FCC WC Docket 02-33 was the one that cancelled the Computer II rules and removed common carrier status from ILEC DSL services.

Under Computer II, the rule that took effect in 1983, LECs who provided enhanced services or terminal equipment were required to do so on an arms'-length basis, through a Fully Separate Subsidiary (relaxed in Computer III to accounting safeguards). Any underlying network capabilities used by their own enhanced services had to be made available, on the same terms, to other providers. This allowed the Internet to happen; ISPs could purchase whatever raw telecom services the LECs wanted. Computer II prevented the ILECs from designing ISDN and ATM around "teleservices" (turning the phone network into a big time-sharing system) and allowed the Internet to grow up instead. Computer II required ILECs to offer DSL as a raw telecom service to ISPs, as well as to their own captive ISPs. Hence Earthlink, Galaxy, and a lot of other ISPs could ride ILEC DSL pipes.

Powell proposed 02-33 but such a radical change met a lot of opposition so no action was taken. Then in 2004, VZ and SBC filed forbearance petitions, asking for basically the same thing. Forbearance petitions take effect unless the FCC acts. The Martin FCC then acted last summer, granting the petitions and approving 02-33, effective one year hence (though VZ has asked to hurry it). So no common carriage any more. ILECs can offer enhanced services without offering the underying service to other enhanced service providers. That is what led to the Network Neutrality debate: The threat that customers could switch to other ISPs was a powerful incentive to keep the Internet open. With that threat gone, the ILECs can commence modeling their monopoly ISPs after their Wireless Web abominations.

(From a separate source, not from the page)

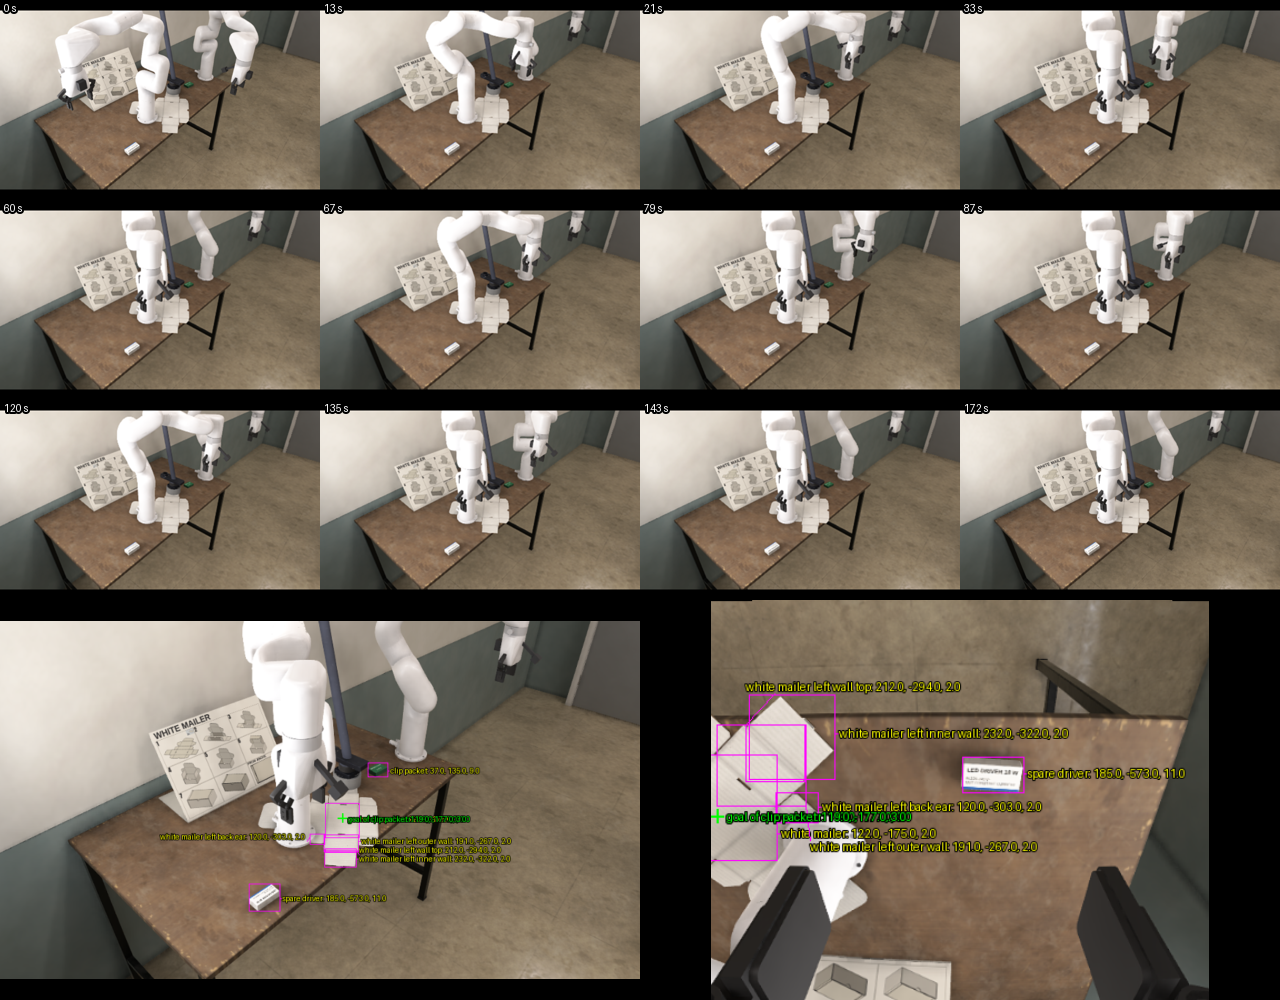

BTW, the FCC's pathetically-weak excuse was that the Supreme Courts' decision in Brand X led to it, but if you actually read Brand X, you'll know that it said just the opposite. Brand X held that the FCC was just barely within their allowable "Chevron deference" when they made a weak decision to not regulated cable modems as common carriers, and that it was therefore tolerable to have cable and ILECs regulated differently. It explicitly did not rule on the abolition of common carriage for ILECs.
standardsarefun 12/5/2012 | 4:04:01 AM
re: Net Neutrality Debate Wydens While the debate runs over here on the LightReading site it is fun to notice the report on Unstrung that Google is to team with EarthLink to promote a WiFi service that has a two tier fee structure!

See http://www.unstrung.com/docume...

Of course, this is two tier from the user vewpoint (free for basic or pay for better) but the next step would be "let advertisers pay for better service to users"...
rjs 12/5/2012 | 4:04:00 AM
re: Net Neutrality Debate Wydens I believe message#6 by fgolstein
very clearly explains the ramifications of
violating net neutrality."CONTENT NEUTRAL" as fgolstein puts it should be the mantra.

The QoS etc are just red herrings thrown by the ILECS and lobbyists. Bits should be priced as bits
and not not the value of the content.

If we let the ILECs get their way, we will keep living in telecommunication dark ages.